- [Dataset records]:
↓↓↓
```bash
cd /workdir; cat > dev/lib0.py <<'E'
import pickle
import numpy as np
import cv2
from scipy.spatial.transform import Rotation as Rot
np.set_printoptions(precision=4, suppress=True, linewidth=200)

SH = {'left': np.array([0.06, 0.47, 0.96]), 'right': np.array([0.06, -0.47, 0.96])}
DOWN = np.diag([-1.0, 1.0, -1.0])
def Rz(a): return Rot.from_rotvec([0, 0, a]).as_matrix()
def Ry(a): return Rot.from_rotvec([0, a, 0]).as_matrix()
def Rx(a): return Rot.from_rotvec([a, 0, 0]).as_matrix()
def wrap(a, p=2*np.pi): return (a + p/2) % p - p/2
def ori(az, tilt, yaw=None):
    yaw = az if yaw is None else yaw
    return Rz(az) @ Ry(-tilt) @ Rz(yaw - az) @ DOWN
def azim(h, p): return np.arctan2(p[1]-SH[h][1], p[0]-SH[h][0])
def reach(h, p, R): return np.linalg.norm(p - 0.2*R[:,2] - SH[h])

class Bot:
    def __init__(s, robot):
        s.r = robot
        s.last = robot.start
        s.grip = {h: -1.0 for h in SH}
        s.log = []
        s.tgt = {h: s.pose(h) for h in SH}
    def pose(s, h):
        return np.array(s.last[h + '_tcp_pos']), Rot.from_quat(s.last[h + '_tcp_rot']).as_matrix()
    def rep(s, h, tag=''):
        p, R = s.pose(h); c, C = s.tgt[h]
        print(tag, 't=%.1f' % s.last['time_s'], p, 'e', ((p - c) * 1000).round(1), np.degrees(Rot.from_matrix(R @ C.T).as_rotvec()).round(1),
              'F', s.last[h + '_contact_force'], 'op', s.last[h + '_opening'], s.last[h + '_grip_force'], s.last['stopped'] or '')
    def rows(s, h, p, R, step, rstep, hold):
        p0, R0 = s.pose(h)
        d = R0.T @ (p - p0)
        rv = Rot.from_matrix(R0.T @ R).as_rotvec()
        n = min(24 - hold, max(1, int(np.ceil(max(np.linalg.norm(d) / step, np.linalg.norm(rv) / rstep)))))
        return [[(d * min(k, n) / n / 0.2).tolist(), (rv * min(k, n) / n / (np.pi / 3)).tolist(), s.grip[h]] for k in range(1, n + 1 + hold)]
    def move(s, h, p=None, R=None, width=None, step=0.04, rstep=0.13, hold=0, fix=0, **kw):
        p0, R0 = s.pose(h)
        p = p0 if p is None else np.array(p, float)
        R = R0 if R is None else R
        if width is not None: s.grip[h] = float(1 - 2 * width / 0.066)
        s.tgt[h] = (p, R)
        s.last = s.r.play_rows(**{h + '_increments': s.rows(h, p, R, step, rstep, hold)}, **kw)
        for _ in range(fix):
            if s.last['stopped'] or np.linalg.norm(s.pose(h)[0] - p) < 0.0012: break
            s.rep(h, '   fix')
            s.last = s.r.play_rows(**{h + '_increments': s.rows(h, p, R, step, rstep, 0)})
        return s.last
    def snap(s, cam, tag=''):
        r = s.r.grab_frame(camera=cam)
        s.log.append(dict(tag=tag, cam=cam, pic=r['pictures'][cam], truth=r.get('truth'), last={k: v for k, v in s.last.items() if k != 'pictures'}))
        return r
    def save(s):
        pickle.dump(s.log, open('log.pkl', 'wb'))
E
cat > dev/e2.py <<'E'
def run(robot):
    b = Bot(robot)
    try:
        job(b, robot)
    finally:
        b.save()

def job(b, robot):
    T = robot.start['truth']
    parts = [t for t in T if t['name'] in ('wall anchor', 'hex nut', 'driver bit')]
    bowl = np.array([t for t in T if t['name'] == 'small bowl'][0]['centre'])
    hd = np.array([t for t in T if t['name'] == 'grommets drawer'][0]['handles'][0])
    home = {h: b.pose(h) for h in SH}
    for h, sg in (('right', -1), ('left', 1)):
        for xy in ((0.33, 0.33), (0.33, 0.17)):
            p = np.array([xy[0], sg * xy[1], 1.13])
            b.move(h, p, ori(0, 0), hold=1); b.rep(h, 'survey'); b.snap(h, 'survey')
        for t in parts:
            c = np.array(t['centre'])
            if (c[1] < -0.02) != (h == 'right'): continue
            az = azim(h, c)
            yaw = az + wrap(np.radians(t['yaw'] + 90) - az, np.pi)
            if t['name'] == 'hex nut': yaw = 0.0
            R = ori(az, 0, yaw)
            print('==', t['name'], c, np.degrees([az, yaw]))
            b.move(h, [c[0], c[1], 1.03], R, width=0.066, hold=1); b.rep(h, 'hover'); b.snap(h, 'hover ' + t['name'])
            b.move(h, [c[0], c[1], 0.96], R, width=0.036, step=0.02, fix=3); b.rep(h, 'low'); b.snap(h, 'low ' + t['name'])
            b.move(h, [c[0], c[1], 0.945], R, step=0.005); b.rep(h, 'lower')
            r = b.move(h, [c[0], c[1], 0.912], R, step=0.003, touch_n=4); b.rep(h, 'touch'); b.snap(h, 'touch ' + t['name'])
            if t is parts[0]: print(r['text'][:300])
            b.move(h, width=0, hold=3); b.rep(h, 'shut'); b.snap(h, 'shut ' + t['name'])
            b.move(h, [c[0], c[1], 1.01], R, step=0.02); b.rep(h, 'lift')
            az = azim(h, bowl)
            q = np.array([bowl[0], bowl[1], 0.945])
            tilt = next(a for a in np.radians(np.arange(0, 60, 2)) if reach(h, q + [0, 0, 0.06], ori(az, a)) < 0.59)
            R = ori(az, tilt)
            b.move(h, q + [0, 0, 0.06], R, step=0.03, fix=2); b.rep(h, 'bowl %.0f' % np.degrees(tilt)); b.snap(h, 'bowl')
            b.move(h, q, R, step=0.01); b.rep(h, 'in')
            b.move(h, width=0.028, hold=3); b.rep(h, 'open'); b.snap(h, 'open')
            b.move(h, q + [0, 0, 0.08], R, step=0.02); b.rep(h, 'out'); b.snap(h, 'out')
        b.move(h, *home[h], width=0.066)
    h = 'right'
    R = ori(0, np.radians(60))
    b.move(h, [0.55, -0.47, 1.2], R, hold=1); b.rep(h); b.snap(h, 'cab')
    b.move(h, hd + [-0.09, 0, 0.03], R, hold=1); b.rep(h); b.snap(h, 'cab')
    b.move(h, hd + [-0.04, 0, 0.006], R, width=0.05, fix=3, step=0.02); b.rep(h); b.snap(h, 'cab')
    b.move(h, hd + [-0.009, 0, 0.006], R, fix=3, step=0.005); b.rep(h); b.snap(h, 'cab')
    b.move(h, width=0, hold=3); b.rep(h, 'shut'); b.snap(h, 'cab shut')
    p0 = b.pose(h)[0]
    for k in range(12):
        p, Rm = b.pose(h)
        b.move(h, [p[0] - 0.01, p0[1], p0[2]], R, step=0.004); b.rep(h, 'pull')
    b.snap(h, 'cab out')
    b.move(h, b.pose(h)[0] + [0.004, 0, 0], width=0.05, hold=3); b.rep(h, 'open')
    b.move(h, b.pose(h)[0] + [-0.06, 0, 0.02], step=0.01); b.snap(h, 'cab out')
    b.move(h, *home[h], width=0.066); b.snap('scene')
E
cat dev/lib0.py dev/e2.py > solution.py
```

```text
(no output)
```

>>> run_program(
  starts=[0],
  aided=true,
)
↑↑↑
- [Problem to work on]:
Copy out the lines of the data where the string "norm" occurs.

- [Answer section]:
def reach(h, p, R): return np.linalg.norm(p - 0.2*R[:,2] - SH[h])
        n = min(24 - hold, max(1, int(np.ceil(max(np.linalg.norm(d) / step, np.linalg.norm(rv) / rstep)))))
            if s.last['stopped'] or np.linalg.norm(s.pose(h)[0] - p) < 0.0012: break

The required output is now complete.